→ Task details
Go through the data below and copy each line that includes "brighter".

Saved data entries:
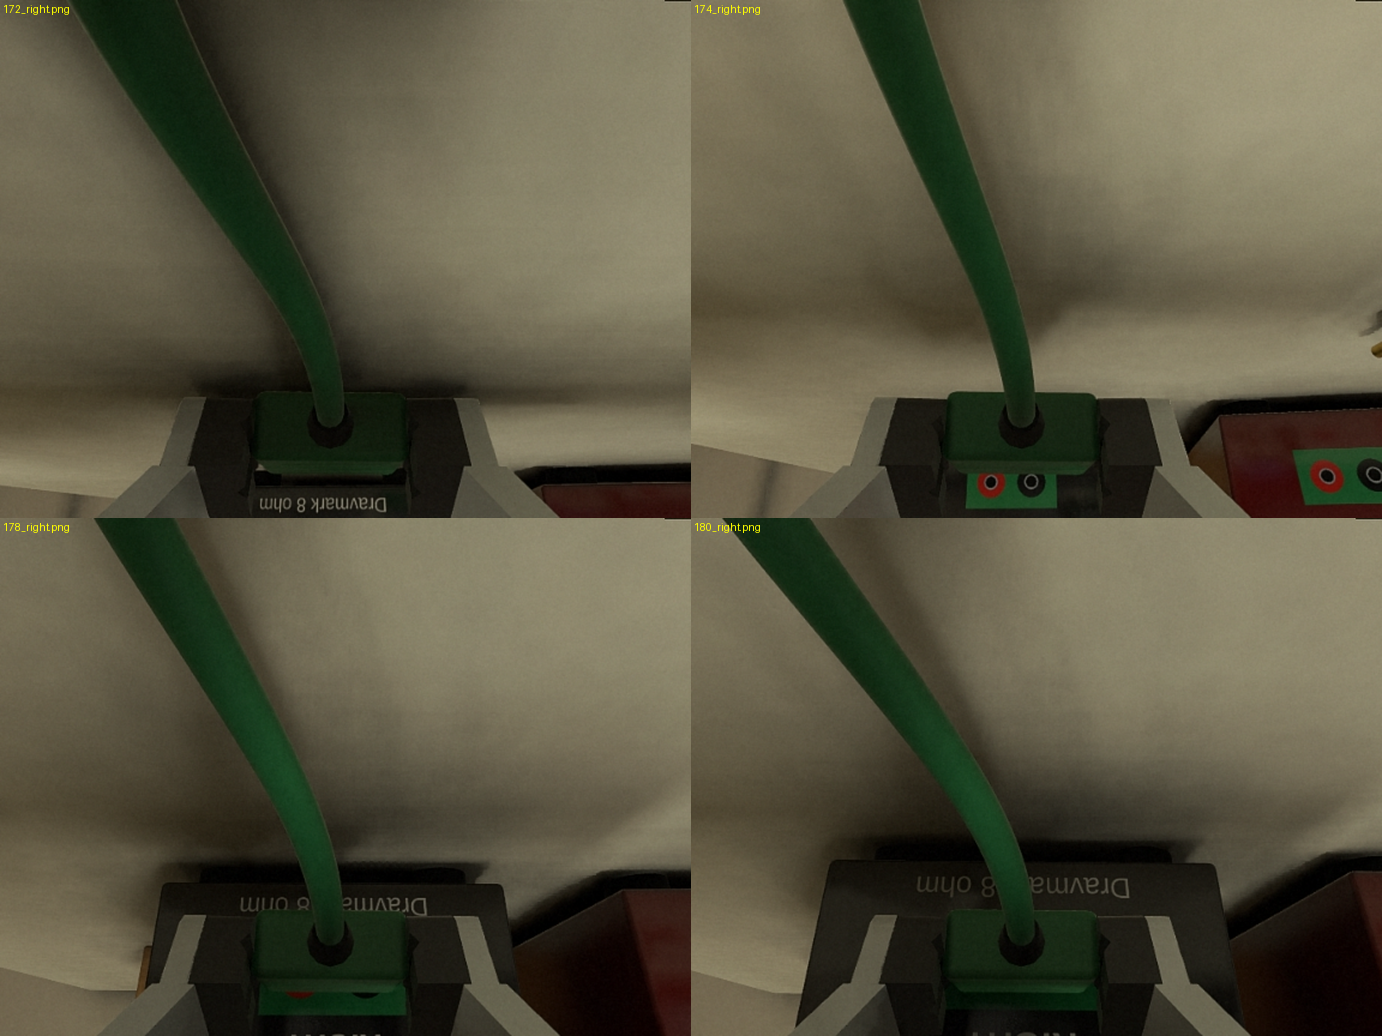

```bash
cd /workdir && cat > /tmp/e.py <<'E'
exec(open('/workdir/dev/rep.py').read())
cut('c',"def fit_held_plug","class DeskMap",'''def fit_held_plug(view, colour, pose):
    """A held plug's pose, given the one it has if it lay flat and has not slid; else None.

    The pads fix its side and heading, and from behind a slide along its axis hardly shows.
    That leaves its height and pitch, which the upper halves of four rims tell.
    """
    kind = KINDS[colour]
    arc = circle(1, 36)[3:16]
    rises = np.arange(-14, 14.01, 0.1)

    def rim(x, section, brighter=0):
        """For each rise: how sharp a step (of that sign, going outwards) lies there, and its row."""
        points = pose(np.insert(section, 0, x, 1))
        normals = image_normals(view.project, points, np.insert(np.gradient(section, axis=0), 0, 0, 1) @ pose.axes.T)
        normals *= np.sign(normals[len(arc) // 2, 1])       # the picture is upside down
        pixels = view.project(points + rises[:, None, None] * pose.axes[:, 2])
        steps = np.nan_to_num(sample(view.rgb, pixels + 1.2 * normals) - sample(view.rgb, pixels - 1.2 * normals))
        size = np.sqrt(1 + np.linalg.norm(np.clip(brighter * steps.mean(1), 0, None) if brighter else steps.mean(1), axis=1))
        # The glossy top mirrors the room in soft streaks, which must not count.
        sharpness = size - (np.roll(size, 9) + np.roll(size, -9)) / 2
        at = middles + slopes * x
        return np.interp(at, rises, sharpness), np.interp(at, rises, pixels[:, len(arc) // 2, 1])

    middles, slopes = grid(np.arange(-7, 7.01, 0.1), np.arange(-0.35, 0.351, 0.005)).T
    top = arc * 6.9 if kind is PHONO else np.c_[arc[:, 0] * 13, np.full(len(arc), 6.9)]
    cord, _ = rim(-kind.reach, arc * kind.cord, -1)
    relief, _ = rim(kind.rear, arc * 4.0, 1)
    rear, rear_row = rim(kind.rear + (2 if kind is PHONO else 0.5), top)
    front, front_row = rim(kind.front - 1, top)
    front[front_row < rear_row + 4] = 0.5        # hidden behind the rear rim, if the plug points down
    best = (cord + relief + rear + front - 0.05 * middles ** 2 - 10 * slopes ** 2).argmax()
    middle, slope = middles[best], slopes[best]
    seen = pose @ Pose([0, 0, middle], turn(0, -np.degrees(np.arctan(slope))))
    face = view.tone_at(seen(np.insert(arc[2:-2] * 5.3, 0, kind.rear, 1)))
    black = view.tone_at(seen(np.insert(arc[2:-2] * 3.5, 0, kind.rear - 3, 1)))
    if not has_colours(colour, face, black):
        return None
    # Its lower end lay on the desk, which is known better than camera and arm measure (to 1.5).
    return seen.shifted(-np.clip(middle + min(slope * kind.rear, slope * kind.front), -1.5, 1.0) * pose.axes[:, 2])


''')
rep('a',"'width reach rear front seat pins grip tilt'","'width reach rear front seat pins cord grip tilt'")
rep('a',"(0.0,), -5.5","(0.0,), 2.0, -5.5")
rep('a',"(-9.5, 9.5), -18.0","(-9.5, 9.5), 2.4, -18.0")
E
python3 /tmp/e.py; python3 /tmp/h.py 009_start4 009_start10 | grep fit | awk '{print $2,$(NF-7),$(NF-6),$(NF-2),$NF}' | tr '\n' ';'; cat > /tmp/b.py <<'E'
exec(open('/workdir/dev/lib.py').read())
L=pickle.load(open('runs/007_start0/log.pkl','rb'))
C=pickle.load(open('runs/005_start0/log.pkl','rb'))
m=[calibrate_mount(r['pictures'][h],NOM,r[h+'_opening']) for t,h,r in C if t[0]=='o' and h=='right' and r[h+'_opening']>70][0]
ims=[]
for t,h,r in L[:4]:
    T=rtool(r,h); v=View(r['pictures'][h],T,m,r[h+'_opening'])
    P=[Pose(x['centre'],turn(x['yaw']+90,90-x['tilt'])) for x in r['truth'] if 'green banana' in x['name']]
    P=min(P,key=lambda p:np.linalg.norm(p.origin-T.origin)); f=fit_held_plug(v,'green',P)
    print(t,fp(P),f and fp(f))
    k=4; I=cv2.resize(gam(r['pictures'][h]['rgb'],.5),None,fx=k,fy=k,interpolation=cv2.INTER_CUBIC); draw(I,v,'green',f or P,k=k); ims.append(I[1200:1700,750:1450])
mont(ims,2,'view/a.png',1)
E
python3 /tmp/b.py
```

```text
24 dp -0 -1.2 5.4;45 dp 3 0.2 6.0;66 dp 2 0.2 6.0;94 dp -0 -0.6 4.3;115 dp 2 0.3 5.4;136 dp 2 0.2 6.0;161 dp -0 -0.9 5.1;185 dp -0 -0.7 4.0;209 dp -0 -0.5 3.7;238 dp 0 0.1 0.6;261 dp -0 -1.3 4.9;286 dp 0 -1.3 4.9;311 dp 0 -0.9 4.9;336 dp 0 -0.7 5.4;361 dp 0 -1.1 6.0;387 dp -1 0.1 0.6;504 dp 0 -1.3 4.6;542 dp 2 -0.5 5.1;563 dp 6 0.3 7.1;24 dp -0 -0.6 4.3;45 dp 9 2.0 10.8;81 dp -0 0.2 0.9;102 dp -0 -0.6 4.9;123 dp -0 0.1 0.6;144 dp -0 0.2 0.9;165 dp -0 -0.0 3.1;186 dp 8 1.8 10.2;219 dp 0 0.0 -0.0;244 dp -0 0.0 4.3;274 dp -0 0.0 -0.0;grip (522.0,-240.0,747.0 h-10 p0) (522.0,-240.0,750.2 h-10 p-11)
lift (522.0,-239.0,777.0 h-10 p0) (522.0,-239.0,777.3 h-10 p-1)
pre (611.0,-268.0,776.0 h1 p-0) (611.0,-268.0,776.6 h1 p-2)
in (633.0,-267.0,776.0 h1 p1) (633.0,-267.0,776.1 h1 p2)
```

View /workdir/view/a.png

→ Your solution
    def rim(x, section, brighter=0):
        size = np.sqrt(1 + np.linalg.norm(np.clip(brighter * steps.mean(1), 0, None) if brighter else steps.mean(1), axis=1))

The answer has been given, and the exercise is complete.